Uniform convergence of $f_n$ implies convergence in $\mathcal{L}^1([0,1])$

Question

Let $f_n \in \mathcal{L}^1([0,1])$ for all $n\in \mathbb{N}$ then it follows that $f_n \rightarrow 0$ in $\mathcal{L}^1([0,1])$.

The proof goes as follows: Uniform convergence means i): $||f_n-0||_\infty \rightarrow 0$ and $f_n \rightarrow 0$ in $\mathcal{L}^1([0,1])$ means ii):$\int_0^1|f_n-0|d\lambda \rightarrow 0$.

So $\int_0^1|f_n-0|d\lambda \leq \int_0^1||f_n||_{\infty} d\lambda=||f_n||_\infty=||f_n-0||_\infty$ that confirms that ii) follows from i)

I am not sure if the equation $\int_0^1||f_n||_{\infty} d\lambda=||f_n||_\infty$ is right, but I don't see another way to proof it.

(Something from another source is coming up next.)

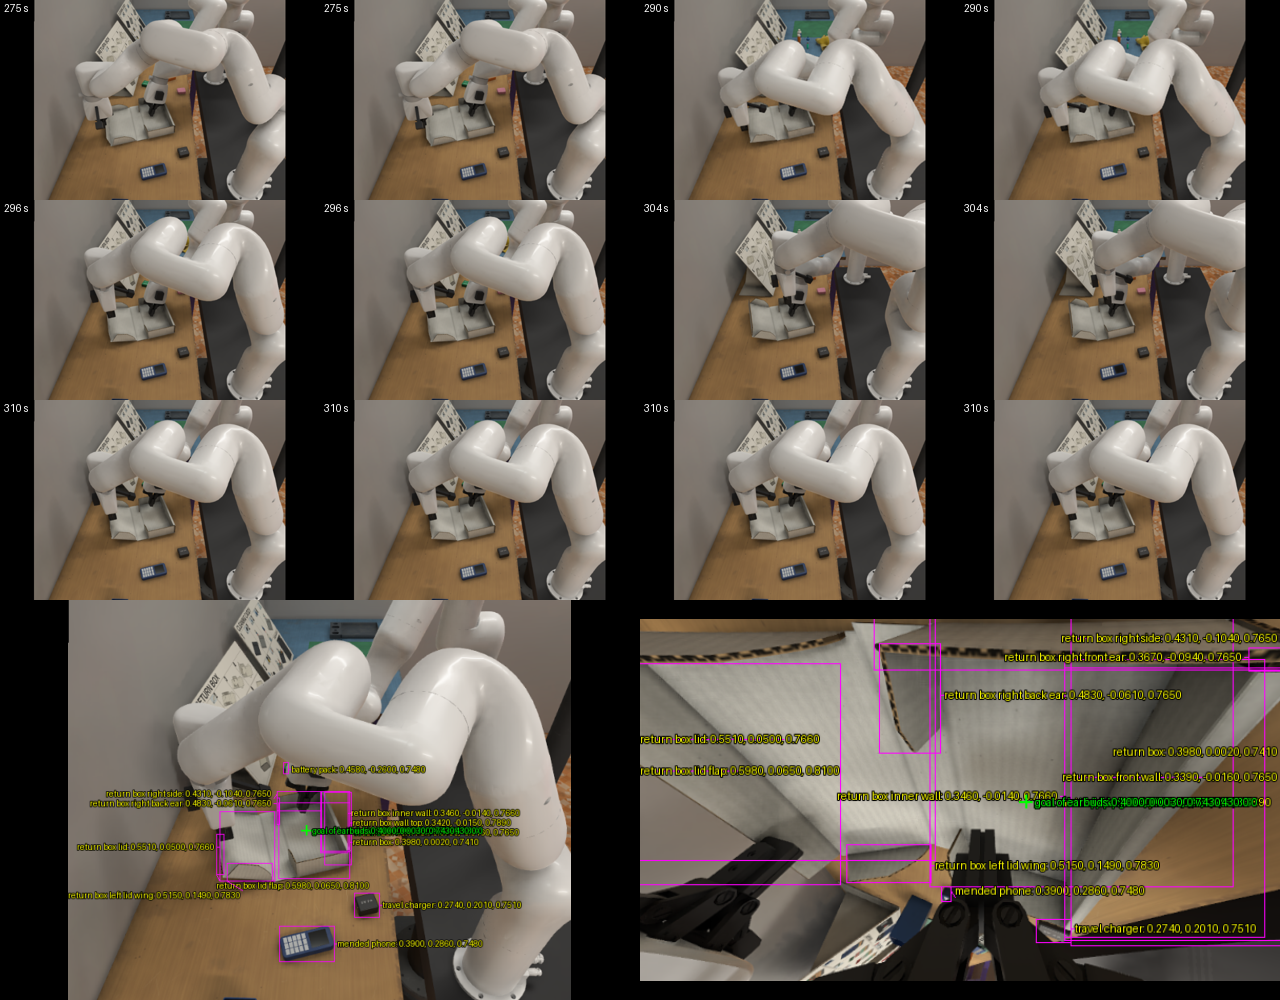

How can I argue that?

Answer 1

For any constant function $k$, $\int_0^1k\,\mathrm d\lambda=k$. So, yes, your argument is correct.

Answer 2

Integral is linear, i.e. $$\int \alpha f d\lambda = \alpha \int f d\lambda$$ for any $\alpha\in\Bbb R$. In your case you also need to use $\int_0^1 1 d\lambda=1$.